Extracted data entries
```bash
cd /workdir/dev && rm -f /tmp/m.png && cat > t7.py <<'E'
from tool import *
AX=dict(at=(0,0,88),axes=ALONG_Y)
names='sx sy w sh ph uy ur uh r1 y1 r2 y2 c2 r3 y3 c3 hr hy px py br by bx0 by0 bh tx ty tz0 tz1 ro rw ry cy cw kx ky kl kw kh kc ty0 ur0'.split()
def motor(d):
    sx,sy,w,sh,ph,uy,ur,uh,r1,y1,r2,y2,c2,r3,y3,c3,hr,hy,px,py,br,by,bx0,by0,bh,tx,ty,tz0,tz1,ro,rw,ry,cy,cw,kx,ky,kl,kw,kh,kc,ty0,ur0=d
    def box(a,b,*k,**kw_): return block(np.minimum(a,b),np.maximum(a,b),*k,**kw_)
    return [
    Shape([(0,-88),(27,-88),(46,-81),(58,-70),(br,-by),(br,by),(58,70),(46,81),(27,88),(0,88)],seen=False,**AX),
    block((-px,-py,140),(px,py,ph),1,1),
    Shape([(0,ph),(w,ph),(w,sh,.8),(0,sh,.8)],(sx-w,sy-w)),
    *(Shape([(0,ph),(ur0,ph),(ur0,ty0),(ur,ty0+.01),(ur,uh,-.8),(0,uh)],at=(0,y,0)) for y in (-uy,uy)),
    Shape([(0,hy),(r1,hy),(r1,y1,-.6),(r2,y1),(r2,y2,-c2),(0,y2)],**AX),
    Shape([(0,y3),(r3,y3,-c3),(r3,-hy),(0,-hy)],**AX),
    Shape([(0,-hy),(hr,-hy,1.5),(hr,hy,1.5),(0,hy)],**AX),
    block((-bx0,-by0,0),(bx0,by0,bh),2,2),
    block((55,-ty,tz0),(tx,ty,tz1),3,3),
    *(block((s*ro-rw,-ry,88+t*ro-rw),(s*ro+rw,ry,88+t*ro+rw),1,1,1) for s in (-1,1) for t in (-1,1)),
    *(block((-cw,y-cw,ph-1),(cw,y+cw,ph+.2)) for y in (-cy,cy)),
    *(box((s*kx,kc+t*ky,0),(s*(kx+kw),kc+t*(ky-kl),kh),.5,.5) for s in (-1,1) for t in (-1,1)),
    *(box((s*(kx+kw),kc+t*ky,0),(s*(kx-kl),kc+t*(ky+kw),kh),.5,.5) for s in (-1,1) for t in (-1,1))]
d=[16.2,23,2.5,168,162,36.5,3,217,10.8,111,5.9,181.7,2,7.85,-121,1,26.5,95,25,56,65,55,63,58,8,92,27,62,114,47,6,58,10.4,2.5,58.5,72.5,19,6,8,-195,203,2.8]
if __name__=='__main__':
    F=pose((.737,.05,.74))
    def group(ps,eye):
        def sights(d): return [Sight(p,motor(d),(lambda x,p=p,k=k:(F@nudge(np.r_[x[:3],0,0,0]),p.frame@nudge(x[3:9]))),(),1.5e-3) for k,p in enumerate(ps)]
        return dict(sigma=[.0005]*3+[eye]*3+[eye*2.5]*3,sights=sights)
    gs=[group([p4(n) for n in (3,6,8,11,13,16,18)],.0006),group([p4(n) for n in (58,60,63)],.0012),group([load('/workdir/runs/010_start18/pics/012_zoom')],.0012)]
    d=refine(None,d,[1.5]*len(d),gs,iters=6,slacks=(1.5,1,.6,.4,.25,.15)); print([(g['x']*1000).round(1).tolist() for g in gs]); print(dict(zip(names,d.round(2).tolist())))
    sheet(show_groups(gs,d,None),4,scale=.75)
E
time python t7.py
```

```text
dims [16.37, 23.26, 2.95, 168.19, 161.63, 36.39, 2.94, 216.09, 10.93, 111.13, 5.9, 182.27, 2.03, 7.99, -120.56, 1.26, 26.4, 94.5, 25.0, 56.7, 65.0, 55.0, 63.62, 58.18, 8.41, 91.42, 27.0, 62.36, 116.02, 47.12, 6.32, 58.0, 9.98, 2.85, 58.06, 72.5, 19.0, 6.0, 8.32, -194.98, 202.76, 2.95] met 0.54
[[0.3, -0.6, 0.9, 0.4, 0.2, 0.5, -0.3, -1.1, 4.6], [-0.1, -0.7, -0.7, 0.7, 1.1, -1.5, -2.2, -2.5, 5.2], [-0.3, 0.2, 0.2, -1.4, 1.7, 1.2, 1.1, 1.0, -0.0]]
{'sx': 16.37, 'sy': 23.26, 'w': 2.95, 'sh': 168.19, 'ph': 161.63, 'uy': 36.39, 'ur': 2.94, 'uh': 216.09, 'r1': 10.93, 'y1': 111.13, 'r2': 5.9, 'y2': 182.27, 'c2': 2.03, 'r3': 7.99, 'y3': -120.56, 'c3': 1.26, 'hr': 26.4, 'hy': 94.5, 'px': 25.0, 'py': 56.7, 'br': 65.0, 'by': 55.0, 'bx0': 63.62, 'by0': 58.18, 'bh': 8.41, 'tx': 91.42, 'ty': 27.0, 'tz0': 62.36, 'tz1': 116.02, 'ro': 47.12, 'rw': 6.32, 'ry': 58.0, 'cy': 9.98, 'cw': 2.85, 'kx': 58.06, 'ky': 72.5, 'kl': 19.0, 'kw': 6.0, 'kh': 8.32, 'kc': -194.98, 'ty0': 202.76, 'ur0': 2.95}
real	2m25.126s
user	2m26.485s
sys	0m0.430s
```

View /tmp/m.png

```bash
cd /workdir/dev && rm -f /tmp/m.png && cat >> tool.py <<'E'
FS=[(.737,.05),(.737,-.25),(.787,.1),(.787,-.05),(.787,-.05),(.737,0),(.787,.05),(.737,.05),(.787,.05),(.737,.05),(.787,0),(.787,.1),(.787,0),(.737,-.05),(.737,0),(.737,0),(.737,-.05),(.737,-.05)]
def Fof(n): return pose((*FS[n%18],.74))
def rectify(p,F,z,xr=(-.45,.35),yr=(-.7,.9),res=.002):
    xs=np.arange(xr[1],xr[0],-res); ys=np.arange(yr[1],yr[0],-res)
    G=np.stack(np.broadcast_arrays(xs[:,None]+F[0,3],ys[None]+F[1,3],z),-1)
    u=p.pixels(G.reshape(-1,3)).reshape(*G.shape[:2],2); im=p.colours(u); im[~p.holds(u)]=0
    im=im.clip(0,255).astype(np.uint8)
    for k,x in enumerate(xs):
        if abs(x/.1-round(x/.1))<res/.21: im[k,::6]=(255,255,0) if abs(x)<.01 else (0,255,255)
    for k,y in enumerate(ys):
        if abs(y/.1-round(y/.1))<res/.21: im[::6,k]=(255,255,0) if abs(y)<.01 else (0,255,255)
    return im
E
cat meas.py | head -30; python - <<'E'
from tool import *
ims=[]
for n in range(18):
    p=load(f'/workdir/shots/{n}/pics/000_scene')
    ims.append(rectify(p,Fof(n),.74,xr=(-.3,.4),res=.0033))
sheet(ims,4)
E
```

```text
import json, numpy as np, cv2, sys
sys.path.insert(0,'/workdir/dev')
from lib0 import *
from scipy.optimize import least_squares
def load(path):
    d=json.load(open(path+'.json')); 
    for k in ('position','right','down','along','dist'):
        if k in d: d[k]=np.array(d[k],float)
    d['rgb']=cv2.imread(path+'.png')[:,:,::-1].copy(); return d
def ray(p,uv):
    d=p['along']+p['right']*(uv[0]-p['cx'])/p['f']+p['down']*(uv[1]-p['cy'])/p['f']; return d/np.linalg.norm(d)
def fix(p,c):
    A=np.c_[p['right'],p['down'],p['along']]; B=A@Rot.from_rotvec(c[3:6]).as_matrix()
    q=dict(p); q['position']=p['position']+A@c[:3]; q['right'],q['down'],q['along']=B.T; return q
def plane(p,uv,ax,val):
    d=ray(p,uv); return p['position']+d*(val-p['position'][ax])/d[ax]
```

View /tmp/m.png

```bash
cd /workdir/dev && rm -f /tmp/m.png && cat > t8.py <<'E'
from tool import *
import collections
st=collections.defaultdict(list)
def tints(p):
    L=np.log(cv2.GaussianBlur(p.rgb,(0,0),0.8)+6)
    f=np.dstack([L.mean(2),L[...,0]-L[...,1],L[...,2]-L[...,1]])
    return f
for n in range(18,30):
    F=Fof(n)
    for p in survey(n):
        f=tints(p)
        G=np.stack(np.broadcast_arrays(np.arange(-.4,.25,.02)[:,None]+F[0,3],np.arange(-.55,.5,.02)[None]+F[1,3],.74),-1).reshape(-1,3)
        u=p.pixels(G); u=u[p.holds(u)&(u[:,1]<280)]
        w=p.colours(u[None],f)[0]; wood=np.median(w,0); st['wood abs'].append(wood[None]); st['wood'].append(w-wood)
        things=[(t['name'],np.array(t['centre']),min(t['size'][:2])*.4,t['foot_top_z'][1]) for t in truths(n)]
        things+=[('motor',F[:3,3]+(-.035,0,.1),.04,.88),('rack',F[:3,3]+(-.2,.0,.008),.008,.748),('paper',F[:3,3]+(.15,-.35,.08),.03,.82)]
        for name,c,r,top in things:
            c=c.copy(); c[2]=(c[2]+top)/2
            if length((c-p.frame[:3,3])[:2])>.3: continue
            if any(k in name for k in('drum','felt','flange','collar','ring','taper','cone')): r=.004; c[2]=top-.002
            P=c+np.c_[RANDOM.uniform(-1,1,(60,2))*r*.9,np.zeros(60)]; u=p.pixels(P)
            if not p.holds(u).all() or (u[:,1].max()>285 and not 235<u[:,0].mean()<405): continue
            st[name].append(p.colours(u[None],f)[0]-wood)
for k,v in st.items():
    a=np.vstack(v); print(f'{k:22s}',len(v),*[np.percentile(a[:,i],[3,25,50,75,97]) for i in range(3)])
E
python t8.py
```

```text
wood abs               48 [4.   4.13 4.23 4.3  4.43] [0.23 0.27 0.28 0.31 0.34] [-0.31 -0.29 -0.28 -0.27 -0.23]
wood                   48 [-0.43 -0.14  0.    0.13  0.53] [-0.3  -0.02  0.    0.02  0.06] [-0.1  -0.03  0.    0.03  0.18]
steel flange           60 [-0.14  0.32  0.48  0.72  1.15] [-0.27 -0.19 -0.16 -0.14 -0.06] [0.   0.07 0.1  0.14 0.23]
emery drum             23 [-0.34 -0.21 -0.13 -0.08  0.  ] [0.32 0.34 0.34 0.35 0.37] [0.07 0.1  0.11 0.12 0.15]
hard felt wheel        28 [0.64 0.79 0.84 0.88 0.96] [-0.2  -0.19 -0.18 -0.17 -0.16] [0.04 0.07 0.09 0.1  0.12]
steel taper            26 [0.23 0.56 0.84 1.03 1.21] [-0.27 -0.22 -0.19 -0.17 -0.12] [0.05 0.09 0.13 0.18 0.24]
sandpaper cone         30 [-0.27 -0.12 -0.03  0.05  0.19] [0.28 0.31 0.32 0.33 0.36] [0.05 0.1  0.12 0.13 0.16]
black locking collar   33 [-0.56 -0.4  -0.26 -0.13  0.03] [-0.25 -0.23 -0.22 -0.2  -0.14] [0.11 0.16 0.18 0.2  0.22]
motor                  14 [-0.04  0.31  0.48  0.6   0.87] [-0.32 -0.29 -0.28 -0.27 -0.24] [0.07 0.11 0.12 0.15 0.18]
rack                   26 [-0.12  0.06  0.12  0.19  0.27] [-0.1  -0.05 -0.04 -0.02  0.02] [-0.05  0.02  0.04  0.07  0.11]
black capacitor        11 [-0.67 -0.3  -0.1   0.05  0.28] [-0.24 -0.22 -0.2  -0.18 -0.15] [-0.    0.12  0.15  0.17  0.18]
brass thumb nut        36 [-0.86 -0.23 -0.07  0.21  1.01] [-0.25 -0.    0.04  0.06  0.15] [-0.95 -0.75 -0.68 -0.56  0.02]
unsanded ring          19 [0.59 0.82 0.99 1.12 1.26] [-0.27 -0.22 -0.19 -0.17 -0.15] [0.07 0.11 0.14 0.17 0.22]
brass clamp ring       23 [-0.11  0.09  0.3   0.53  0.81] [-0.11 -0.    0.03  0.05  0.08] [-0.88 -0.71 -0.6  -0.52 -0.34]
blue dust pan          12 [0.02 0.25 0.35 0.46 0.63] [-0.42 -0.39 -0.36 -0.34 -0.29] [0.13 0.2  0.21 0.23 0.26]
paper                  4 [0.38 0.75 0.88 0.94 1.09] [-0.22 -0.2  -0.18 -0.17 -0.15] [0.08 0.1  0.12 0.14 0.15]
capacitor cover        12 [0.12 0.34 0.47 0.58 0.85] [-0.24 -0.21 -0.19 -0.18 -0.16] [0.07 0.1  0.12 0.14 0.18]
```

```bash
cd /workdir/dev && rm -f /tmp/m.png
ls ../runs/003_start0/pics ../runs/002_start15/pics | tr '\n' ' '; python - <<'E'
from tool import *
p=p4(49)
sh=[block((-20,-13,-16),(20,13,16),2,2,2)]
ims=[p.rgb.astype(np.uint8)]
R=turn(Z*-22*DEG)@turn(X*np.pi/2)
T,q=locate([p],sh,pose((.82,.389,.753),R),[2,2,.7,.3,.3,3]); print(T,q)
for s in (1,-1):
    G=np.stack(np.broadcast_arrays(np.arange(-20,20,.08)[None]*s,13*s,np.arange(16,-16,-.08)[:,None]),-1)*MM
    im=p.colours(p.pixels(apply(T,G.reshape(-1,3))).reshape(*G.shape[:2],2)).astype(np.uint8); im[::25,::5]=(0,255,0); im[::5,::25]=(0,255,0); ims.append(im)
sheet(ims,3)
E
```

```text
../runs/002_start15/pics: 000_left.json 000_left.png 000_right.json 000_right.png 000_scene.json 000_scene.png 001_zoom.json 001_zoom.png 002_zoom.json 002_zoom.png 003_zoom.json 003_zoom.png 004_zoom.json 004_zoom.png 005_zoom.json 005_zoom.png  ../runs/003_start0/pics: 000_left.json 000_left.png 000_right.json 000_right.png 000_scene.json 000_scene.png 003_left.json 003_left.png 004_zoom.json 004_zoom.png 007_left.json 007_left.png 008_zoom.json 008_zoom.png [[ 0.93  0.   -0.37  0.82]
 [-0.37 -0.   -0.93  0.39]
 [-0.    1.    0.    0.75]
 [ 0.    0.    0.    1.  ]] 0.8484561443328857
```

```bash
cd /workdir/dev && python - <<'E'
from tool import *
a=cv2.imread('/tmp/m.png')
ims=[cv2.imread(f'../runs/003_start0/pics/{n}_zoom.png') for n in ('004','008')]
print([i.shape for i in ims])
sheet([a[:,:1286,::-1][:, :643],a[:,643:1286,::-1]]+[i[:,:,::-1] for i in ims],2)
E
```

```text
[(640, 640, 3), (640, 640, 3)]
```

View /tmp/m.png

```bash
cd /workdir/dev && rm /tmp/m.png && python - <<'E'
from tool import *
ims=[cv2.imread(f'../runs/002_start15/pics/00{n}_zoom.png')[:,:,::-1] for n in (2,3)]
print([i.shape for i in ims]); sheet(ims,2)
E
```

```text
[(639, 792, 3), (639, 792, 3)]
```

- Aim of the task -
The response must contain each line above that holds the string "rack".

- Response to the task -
        things+=[('motor',F[:3,3]+(-.035,0,.1),.04,.88),('rack',F[:3,3]+(-.2,.0,.008),.008,.748),('paper',F[:3,3]+(.15,-.35,.08),.03,.82)]
rack                   26 [-0.12  0.06  0.12  0.19  0.27] [-0.1  -0.05 -0.04 -0.02  0.02] [-0.05  0.02  0.04  0.07  0.11]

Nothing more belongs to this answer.